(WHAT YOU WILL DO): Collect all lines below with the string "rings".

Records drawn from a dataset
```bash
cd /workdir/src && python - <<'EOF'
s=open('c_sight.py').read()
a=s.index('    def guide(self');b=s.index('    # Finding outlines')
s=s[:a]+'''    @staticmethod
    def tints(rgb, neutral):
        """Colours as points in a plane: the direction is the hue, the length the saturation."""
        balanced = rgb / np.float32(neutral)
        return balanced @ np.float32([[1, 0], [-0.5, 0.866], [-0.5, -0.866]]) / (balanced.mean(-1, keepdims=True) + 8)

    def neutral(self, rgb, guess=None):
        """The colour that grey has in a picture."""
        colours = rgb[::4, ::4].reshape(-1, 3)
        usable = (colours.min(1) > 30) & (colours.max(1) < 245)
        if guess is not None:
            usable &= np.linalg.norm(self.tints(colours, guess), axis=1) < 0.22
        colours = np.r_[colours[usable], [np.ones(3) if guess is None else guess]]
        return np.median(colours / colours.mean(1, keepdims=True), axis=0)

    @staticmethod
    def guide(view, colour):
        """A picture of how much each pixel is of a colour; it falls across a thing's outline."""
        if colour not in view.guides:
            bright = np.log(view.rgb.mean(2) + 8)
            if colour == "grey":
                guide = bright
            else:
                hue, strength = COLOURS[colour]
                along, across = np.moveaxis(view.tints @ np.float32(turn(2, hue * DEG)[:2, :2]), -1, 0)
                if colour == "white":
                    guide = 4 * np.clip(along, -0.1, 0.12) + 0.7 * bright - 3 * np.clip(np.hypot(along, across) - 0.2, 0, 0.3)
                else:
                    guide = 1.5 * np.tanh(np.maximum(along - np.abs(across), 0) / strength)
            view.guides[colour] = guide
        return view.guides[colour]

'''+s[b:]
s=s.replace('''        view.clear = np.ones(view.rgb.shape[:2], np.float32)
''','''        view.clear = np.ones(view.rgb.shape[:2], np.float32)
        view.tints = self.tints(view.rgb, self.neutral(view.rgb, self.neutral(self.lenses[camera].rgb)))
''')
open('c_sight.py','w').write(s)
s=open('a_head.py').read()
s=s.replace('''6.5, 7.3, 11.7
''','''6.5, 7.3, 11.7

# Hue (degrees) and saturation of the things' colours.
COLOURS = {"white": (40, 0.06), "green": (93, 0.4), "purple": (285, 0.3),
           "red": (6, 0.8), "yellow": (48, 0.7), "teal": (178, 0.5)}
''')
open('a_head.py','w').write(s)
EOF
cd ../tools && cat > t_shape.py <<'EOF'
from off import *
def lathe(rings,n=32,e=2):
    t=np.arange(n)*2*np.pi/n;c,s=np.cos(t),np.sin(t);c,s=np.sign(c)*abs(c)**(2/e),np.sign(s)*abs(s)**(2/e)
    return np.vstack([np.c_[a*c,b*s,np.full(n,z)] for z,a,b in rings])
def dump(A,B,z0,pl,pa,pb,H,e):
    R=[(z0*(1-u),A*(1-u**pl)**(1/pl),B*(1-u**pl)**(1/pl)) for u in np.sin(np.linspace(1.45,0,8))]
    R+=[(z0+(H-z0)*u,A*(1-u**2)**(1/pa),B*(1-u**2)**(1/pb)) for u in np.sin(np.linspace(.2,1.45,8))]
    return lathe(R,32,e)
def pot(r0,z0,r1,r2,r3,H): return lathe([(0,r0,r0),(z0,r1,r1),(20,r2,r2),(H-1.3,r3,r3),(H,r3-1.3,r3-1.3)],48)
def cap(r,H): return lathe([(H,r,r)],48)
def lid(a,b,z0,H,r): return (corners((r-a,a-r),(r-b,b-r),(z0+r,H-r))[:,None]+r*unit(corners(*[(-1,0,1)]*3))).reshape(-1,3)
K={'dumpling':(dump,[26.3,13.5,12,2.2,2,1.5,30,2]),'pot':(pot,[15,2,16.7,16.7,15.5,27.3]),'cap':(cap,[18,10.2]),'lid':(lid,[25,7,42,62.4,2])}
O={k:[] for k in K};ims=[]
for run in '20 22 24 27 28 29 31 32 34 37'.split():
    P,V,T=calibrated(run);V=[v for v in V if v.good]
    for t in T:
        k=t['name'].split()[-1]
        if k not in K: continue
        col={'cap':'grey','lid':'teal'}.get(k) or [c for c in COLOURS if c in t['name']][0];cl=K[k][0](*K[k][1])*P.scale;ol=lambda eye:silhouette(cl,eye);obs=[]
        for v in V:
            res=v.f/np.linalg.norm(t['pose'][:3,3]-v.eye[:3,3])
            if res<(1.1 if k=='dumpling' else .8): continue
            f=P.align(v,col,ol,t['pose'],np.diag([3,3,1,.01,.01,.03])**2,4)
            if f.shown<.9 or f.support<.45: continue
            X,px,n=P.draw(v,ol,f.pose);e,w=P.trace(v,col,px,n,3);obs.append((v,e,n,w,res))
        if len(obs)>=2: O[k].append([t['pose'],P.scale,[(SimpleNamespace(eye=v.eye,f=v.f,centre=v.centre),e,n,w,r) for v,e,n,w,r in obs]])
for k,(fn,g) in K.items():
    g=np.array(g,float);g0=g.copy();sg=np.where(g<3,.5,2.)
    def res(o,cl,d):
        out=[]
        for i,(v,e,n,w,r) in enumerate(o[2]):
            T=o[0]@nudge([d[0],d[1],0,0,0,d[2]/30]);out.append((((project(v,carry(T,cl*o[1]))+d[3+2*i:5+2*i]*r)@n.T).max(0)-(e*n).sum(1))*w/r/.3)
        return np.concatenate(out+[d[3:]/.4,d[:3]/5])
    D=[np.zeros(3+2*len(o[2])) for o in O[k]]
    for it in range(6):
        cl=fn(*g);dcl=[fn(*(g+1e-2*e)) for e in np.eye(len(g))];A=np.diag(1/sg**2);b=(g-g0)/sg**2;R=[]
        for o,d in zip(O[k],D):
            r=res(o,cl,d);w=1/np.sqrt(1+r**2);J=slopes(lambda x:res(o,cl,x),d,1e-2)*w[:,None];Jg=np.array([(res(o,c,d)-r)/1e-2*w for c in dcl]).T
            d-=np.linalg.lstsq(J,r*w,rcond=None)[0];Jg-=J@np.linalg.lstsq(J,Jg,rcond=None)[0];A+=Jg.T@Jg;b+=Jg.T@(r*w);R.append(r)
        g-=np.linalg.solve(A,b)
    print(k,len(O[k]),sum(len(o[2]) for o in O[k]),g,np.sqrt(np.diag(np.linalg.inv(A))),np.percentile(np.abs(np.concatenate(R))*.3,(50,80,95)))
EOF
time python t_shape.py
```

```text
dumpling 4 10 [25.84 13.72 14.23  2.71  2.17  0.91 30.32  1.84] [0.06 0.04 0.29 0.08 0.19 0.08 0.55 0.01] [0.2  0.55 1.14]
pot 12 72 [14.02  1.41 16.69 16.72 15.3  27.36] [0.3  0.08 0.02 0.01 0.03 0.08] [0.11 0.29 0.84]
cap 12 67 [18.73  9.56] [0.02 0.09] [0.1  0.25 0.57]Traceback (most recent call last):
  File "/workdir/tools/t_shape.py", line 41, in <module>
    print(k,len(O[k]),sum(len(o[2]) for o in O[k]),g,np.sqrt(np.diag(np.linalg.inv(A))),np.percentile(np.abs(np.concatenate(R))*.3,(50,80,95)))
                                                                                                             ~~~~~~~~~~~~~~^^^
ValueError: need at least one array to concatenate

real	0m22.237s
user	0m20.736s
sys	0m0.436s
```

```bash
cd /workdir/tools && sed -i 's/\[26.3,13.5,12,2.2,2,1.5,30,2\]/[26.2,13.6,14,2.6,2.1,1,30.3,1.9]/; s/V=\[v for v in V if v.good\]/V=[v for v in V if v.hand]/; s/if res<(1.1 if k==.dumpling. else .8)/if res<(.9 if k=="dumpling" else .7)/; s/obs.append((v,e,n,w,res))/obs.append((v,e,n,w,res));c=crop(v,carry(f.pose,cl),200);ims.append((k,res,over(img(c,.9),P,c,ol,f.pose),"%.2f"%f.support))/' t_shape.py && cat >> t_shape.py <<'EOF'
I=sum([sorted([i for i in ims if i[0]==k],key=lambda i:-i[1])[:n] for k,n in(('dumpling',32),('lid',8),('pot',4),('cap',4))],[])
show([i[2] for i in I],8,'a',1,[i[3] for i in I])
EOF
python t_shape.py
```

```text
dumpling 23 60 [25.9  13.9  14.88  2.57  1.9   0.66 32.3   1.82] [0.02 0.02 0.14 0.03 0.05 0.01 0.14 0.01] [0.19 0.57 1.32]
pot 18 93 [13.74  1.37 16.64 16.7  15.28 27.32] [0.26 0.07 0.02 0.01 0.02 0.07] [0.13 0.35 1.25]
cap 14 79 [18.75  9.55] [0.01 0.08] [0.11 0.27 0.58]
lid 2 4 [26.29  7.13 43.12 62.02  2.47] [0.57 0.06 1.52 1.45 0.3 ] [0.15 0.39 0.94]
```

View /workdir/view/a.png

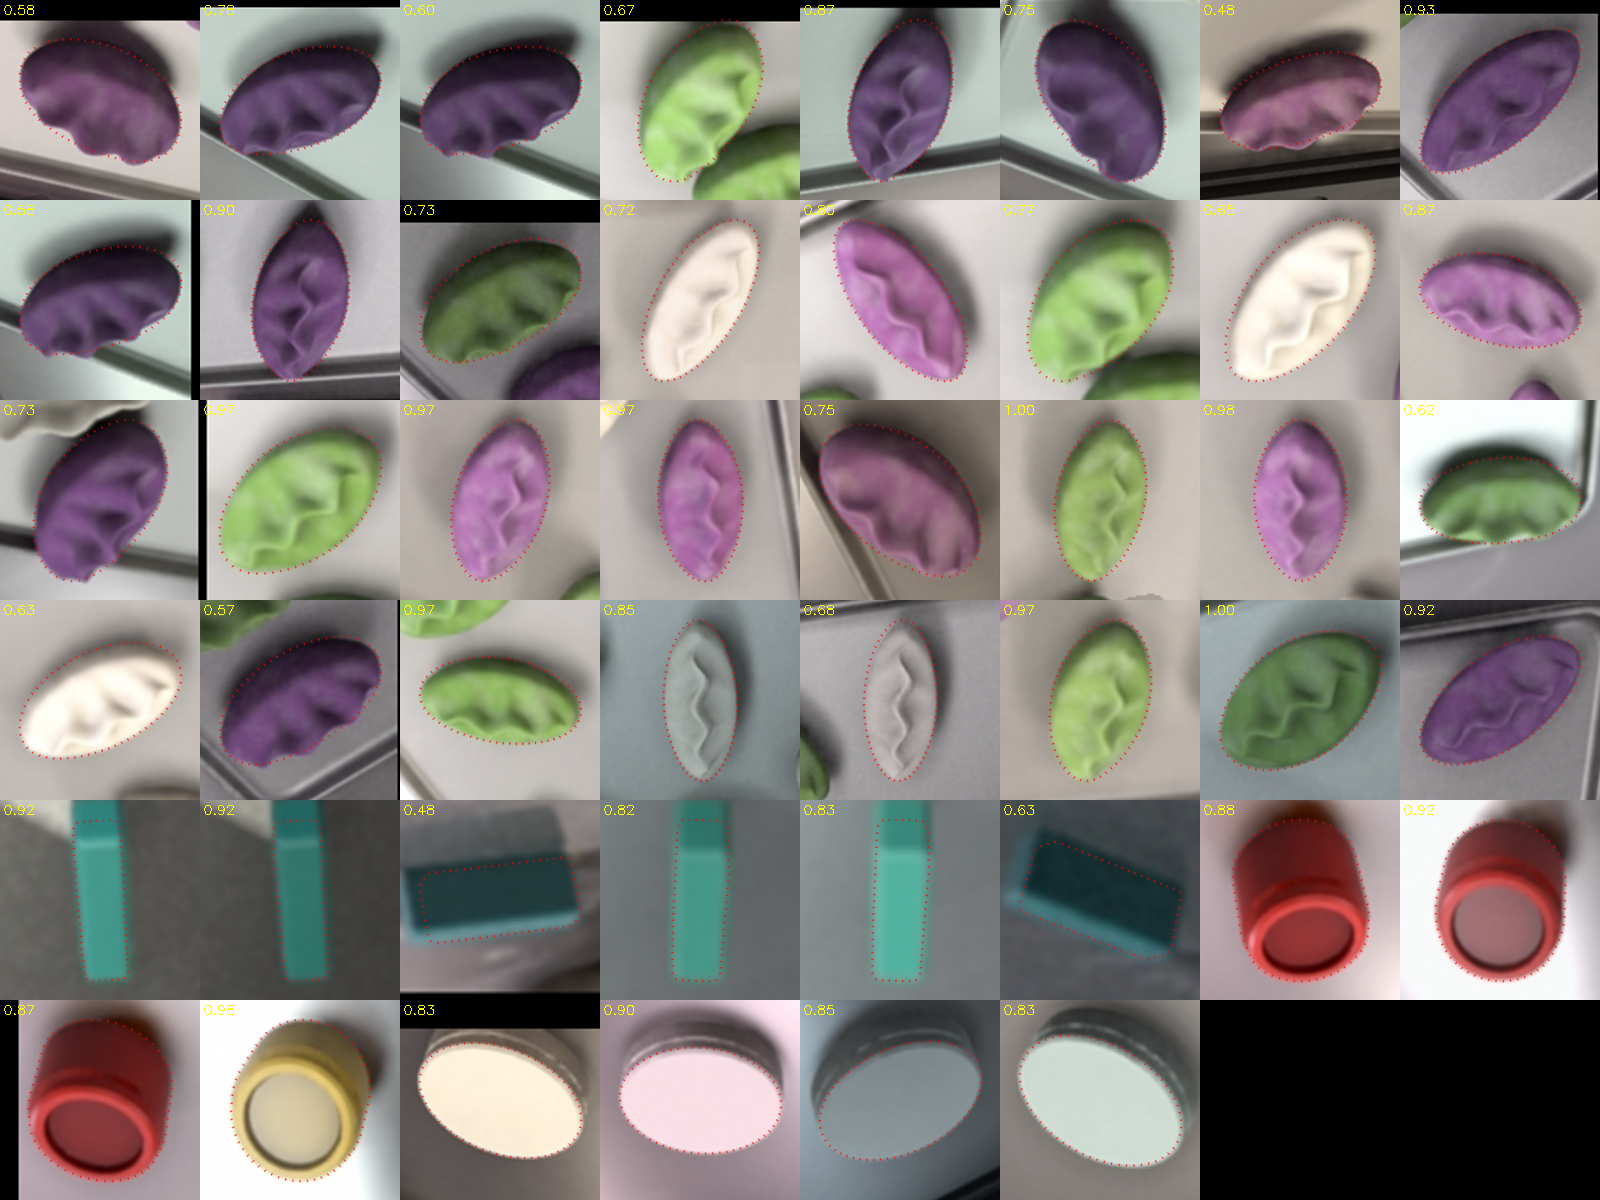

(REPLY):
def lathe(rings,n=32,e=2):
    return np.vstack([np.c_[a*c,b*s,np.full(n,z)] for z,a,b in rings])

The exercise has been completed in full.